Tuesday, May 22, 2007

internet daters anonymous.

Hello, my name is Lainie Quinn, and I'm addicted to online dating.

Lava, Match, Lemon Tonic, eHarmony… you name it, I've tried it. I know I'm a junkie; that's why I'm here.

I have spent hours wading through countless men's profiles on the various internet dating portals – each site promising to produce "the one" provided you follow their grocery-list "shopping-for-a-man" protocol, and (of course) "check out" by purchasing the credits required to communicate with the "merchandise".

I mean, seriously, when you really stop to think about it, internet dating – like any other business – is concerned first and foremost with staying in the black… In an age where full-grown adults are overwhelmingly incapable of finding a mate, it's in the fat-cat cyber-dating magnates' best interest to keep the rest of us chasing the ever-elusive carrot that is your "soul mate". When you sit down and tally the ticks, our personal failures ensure their financial success.

So you sit down, hash out your personality by completing a few standard multiple-choice questions (as if preferring dogs, cats or fish is really something that's going to help you find a compatible partner); fill in a few limited, clichéd questions such as five things you can't live without, which I'm sure for most of us aren’t nearly as philosophical as the ones we choose to submit… Exactly what type of man do you think I would attract if I actually wrote:

:: Monthly Brazilian bikini wax
:: Tampax

:: Ceramic Plated Flat Iron
:: Almonds and Raisins (a not-so-guilty pleasure)
:: Mascara

Don't forget to jot down your shopping list of "basic" matching criteria (height, weight, eye color, education, if and where he should have tattoos), and finally upload a few flattering photos of yourself and you're off to the races!

Then you either:

:: Go the totally reactive route: Sit and wait for winks, smiles and/or messages to roll in
:: Opt for passive aggression: Flag appealing profiles by sending out a wink or smile
:: Shell out credits and proactively contact interesting parties with an email.

It all sounds innocent enough, but on this precarious hunt – whether you are the fish or the bait – comes with absolutely NO quality control; dud or diamond, it's the luck of the draw. And from what I've seen, the pickings are pretty damn slim. On my quest I've encountered the geeks, freaks, cheap-skates and toxic bachelors.

Cheap skates:

There's the guys who can't be bothered to purchase credits – and make a point of saying so in their profiles, which is essentially declaring: "I'm too cheap and ambivalent to put any effort into this whole process. Go ahead and contact me if you dare – I will waste your time."

Online dating is a player's paradise:

These guys say that they're just looking for a fun time and don't think they'll find what they're looking for online, which is code for: "I need some action. Call me for a good time, but don't expect more than that." For the single guys that are in their early twenties this is fine, but you wouldn't believe how many of these commitment-phobe men are pushing and past thirty!

Last chance for romance:

Of course there are some men looking for relationships out there.
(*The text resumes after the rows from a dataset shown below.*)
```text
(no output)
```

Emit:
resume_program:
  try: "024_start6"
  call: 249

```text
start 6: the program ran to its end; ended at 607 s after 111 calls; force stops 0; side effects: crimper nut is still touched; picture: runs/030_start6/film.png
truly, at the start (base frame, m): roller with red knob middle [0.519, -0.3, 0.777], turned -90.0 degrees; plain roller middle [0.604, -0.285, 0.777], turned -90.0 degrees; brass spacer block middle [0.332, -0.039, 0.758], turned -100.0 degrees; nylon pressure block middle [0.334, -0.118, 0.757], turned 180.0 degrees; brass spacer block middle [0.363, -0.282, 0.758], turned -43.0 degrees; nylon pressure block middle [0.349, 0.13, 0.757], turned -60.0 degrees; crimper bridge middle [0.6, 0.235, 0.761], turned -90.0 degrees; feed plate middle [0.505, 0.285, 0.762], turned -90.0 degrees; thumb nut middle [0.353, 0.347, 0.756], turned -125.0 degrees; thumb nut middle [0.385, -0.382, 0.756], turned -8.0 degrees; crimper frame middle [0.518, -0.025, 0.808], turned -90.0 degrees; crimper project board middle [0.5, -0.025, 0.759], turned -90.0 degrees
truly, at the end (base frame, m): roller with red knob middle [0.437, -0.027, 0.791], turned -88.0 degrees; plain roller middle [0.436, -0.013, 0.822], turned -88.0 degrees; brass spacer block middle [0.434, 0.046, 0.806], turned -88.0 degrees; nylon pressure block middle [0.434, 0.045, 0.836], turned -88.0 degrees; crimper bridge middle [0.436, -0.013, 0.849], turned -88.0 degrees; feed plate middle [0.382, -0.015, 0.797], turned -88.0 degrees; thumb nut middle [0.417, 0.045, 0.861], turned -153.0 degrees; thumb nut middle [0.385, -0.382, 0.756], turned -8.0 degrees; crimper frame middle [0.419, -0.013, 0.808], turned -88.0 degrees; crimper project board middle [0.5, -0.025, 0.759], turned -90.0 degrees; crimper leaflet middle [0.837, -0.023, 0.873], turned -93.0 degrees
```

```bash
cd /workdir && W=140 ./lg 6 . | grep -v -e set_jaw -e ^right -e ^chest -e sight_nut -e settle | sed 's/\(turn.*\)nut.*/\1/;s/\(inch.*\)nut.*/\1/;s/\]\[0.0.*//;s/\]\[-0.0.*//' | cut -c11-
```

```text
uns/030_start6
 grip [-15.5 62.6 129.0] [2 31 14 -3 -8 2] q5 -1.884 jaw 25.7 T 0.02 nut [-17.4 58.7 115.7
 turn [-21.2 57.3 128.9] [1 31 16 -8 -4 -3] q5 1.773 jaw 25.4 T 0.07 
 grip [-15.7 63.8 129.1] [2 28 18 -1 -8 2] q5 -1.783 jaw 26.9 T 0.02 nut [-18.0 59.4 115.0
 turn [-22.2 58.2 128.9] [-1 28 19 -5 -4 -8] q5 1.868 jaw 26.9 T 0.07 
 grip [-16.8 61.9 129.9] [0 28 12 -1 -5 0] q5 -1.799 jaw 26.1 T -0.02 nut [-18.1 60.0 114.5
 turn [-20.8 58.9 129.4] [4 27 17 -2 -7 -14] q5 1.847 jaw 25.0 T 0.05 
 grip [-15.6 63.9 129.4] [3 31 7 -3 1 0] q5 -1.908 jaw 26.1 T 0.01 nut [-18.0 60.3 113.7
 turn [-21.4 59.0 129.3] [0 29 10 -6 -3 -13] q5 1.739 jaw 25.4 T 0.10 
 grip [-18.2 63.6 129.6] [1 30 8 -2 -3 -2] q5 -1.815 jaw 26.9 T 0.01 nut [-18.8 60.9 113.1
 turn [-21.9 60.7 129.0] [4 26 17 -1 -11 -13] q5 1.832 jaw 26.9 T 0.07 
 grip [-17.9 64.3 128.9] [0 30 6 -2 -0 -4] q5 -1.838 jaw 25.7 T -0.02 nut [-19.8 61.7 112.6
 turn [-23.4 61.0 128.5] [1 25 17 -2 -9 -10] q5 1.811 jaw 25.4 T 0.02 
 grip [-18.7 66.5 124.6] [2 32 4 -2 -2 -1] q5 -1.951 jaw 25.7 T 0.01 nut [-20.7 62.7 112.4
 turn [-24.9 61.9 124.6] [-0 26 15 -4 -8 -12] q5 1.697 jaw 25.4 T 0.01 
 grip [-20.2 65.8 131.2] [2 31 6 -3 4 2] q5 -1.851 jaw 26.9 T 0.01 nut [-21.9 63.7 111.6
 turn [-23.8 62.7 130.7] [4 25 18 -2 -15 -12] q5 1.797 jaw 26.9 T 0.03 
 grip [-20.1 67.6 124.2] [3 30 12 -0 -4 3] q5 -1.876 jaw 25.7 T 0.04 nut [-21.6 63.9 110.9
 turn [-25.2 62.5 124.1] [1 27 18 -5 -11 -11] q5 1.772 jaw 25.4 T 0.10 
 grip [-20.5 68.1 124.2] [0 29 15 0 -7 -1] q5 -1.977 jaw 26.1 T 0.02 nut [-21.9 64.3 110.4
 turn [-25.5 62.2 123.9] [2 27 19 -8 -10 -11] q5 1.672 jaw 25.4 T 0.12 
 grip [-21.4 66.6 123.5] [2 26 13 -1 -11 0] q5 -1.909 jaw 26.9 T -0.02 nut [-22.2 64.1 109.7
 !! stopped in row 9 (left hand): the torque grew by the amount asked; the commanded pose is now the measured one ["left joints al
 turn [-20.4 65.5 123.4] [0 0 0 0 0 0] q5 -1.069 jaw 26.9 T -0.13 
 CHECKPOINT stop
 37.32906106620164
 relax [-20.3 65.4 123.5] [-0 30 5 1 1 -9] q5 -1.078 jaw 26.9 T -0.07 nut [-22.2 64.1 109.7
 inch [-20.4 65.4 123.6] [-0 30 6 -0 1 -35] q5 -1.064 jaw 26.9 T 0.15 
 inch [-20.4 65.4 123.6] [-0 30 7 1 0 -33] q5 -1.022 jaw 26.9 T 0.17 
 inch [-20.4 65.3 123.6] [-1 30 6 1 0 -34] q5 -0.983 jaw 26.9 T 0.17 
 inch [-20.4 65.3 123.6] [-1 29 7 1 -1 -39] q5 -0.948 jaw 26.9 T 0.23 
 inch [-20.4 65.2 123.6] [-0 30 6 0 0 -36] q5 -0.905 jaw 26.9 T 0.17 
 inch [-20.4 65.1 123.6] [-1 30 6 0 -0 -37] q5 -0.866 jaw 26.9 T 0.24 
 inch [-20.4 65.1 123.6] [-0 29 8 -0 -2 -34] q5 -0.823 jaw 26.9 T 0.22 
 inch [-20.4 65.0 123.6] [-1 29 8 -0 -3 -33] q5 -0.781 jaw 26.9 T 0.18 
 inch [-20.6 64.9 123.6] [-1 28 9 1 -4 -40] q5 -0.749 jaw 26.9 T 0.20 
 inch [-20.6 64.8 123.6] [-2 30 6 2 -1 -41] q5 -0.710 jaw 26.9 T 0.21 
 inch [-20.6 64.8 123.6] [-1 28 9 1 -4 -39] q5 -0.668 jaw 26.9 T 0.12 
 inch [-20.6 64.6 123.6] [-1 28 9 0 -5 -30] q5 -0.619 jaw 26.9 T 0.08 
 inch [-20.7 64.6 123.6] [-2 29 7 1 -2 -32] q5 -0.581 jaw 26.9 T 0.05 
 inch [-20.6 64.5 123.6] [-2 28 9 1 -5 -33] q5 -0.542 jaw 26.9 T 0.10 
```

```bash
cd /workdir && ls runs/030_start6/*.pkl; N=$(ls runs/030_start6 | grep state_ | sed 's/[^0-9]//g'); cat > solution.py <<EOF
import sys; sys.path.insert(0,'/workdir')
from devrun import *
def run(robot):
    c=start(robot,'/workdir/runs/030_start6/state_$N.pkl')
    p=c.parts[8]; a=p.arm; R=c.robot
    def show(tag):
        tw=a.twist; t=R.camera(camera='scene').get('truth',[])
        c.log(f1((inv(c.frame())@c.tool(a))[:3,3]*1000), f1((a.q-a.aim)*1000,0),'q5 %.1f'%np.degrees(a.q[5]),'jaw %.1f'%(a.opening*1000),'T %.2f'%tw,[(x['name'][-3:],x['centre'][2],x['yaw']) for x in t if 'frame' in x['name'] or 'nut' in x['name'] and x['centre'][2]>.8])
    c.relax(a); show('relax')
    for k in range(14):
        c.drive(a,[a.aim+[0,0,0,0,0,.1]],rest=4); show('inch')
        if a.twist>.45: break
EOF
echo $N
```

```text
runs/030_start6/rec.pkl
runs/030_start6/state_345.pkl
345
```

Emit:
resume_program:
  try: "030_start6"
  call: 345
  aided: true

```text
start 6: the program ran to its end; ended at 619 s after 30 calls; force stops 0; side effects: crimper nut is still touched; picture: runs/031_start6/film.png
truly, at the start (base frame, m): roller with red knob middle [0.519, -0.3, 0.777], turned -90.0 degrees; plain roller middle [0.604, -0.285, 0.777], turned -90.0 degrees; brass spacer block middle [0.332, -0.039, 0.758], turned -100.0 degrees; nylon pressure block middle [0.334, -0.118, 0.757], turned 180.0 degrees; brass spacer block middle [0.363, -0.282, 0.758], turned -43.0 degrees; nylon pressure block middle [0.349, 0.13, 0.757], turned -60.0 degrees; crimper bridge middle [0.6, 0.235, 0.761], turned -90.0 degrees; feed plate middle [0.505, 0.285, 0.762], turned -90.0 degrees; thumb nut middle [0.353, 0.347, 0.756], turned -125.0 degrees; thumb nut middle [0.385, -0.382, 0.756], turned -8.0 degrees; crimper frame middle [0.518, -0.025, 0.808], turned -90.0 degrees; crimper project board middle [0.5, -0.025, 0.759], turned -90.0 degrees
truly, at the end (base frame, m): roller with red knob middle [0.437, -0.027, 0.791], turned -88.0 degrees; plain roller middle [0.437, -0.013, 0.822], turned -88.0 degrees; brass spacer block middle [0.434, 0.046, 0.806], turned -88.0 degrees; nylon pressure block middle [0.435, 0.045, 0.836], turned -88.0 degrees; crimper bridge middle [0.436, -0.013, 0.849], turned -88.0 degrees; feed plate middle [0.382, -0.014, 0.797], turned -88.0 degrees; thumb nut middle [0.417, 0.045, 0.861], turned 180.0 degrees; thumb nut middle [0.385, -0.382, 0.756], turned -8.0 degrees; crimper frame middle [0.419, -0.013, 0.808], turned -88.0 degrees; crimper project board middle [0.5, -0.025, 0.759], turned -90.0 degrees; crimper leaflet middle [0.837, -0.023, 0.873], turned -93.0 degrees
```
They're easy to spot because they usually describe themselves as looking for a "soul mate" and include how many children they'd like to have in their profile. That wouldn't be so dastardly if one of this breed of man was even remotely attractive.

There are some cuties, but from my experience they generally post model-esque photos where they're glaring at the camera with their look of "blue steel". They are hot shit and they know it. There's the frightfully heinous, the weak and meek, the cocky and juvenile… and let's not forget the tragically disturbed.

So what keeps me coming back? Despite my ability to diss the online dating scene, I still can't manage to totally dismiss it.